Quite true, though that's not just a trait of the younger generation.

I think a great deal of the criticism of Israel is triggered off, not so much by Israeli practices in themselves, but by the lies about them.

Julien Benda, who was a 'Dreyfusard', once wrote that he hadn't been attracted to the cause so much by concern with Dreyfus' fate but rather by General Mercier's attempt to impose an official version of the 'truth' 'with his big sabre'.

The heftier the bills Israel pays to the public relations firms working on its behalf the more intense the recruitment to the anti-Zionist cause.

11 Alan June 17, 2007 at 8:55 am

I have argued endlessly that Zionism (which has become a nationalist secularist religion) will be bad for Jews everywhere. In fact, Jewish sages were arguing the same thing at the very beginning of Zionism. But it's more so today than ever before.

The problem with nationalist-racist ideologies of the 19th century is that they are relics of the past. Zionists can keep on denying historical facts and attacking everyone who doesn't accept their dogmas and mythology forever, but this will only backfire. It is backfiring today.

Today, in an age when the internet provides so much information for free to anyone genuinely interested on any subject, Zionist propaganda simply has no chance anymore. And even without the internet, people everywhere know a brutal occupation when they see it and understand the difference between the rhetoric of the Israeli State and reality. This is what explains world public opinion and the position of Israel in the bottom of every survey on national "brands", not the supposed anti-Semitism of the whole planet.

Even more importantly, the new generation is very intelligent and doesn't like being lied to. And to give credit where credit is due, nobody has helped debunk Zionist mythology and outright lies more than Israeli historians themselves.

There was a time when Golda Meir could shamelessly say that there is no such thing as a Palestinian. Joan Peters could write "Time Immemorial" to support this claim, only to be exposed later as a shameless fraud. It worked for a while, but what good does it do today? That's the problem with propaganda in general. The exposure of such lies only makes apologists look foolish. The more lies are debunked, the more they have to backpedal. Like Phil Weiss once wrote, it's no fun to defend Israel's present policies, the occupation, the settlements. More accurate would be to say that it's a shame that also destroys any pretense to belief in human rights or ethics or morality as far as apologists are concerned.

Israel and her apologists could also claim for a while that Palestinians fled in 1948 on their own will and at the behest of their leaders, but today it has been proven that it was ethnic cleansing. Even more importantly, recently declassified documents actually prove that this ethnic cleansing was not "accidental" (the new line of defense, a sort of "shit-happens" argument, you see the backpedaling keeps going), but was deliberate and a plan executed well.

Moreover, whatever the rhetoric of the Israeli Left or Right, the settlement project has been going on for 3 decades and is still going on. It was actually accelerated by Israeli Labour governments, thus destroying the ridiculous argument that it's only the extremist right-wing zealots who work for Greater Israel. How can anyone defend this?

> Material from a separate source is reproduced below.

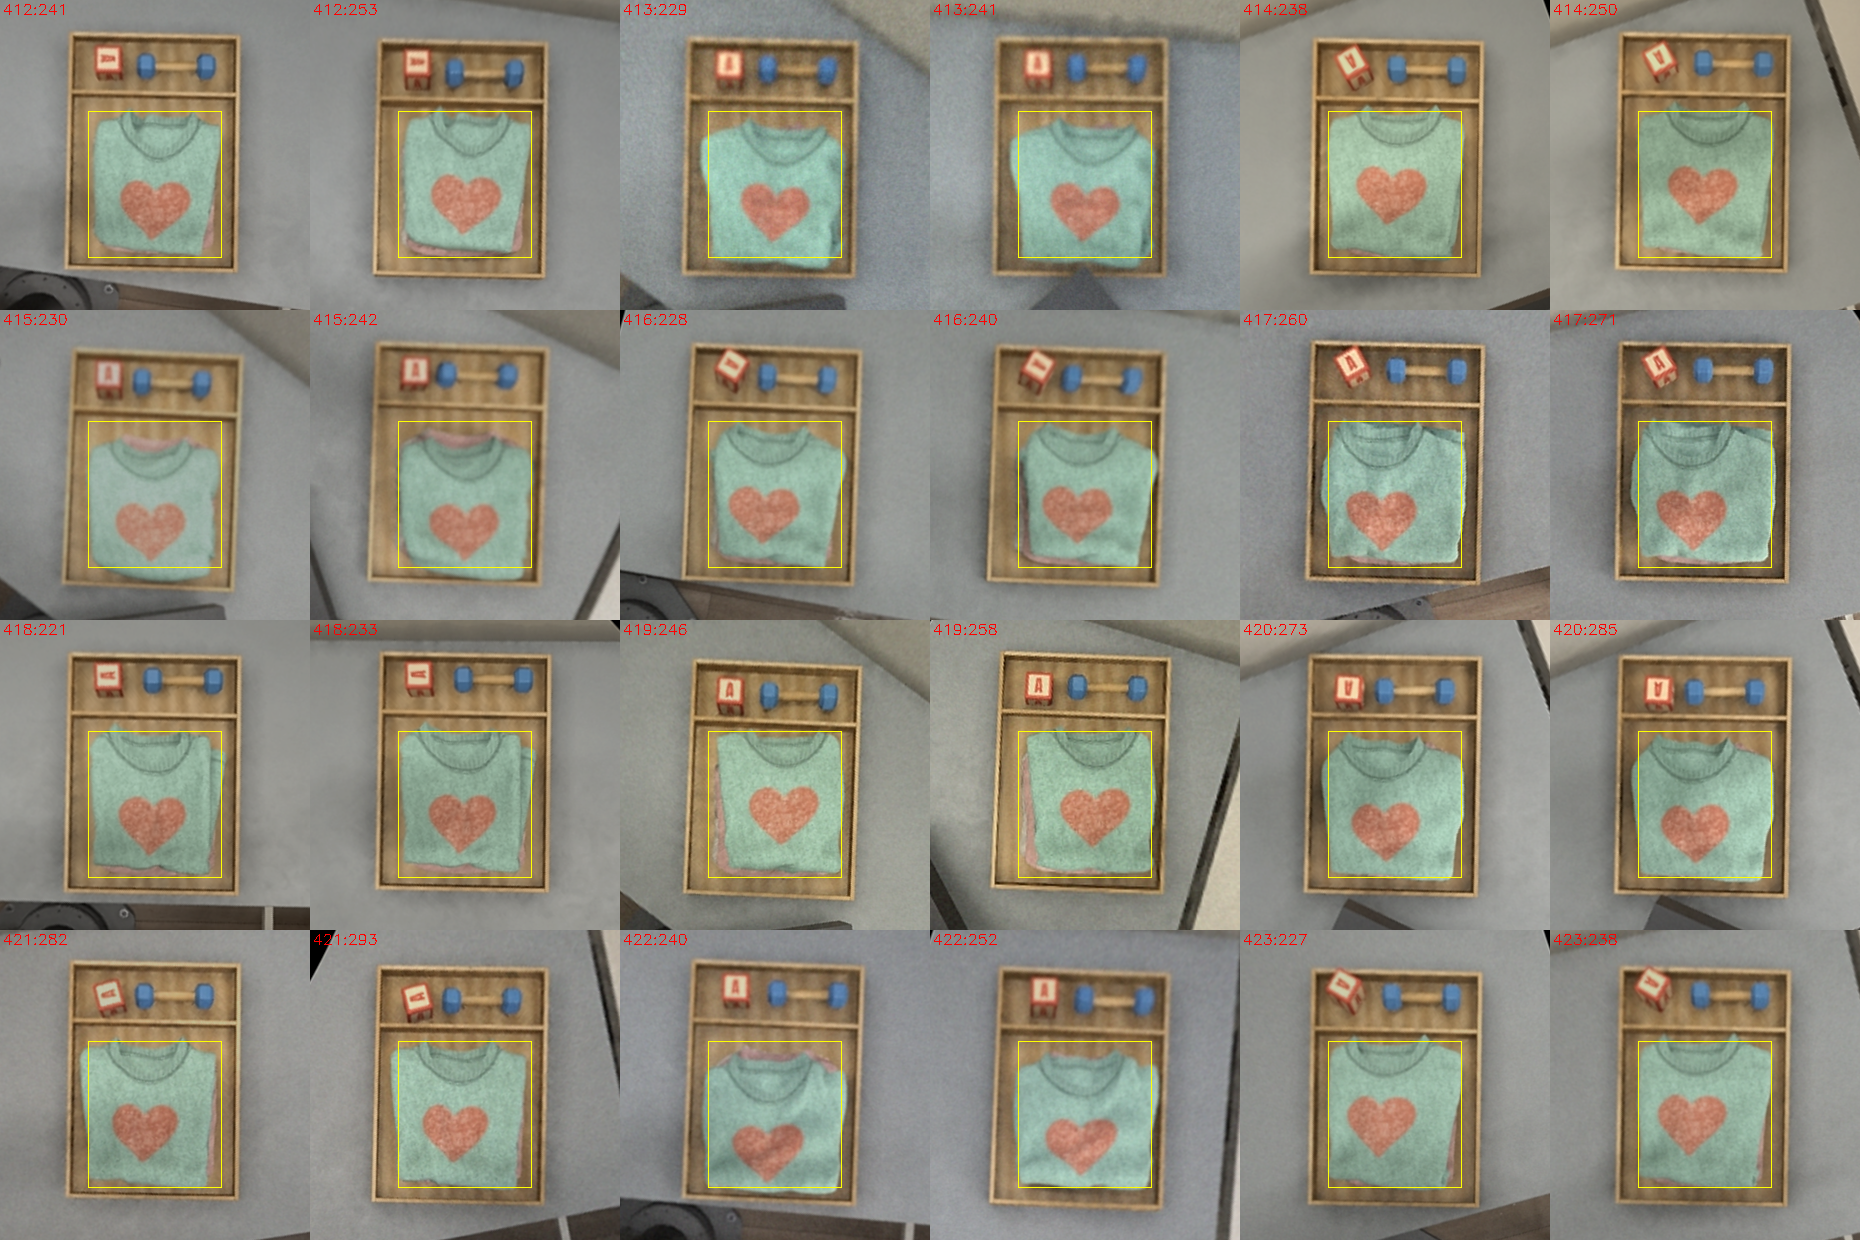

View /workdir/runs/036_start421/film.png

Then you have Zionists propagate the myth that Israel is not an apartheid state when all one has to do is read Israeli newspapers online and see for himself whether that's true or not. Besides, how can anyone seriously deny the apartheid laws and accuse South Africans, Desmond Tutu and even Carter of anti-Semitism? How can this be possibly be good in the long run?

I could go on and on, but I think people get the picture. The position of Israel today is unattainable. Moreover, the misguided blind support that Jewish communities give to Israel, whatever her policies, only make the arguments about dual loyalty stronger. Iran today is a good case in point. The only ones actively lobbying for a new war, a war with Iran, are Jewish organizations and the Israel Lobby. Every American is aware of that. One wonders, have these Jewish leaders stopped for a moment to consider the consequences of this? If this war happens and it is a catastrophe, who will take the blame? Is this a classic case where what is supposedly good for Israel is bad for Jews everywhere, yes or no?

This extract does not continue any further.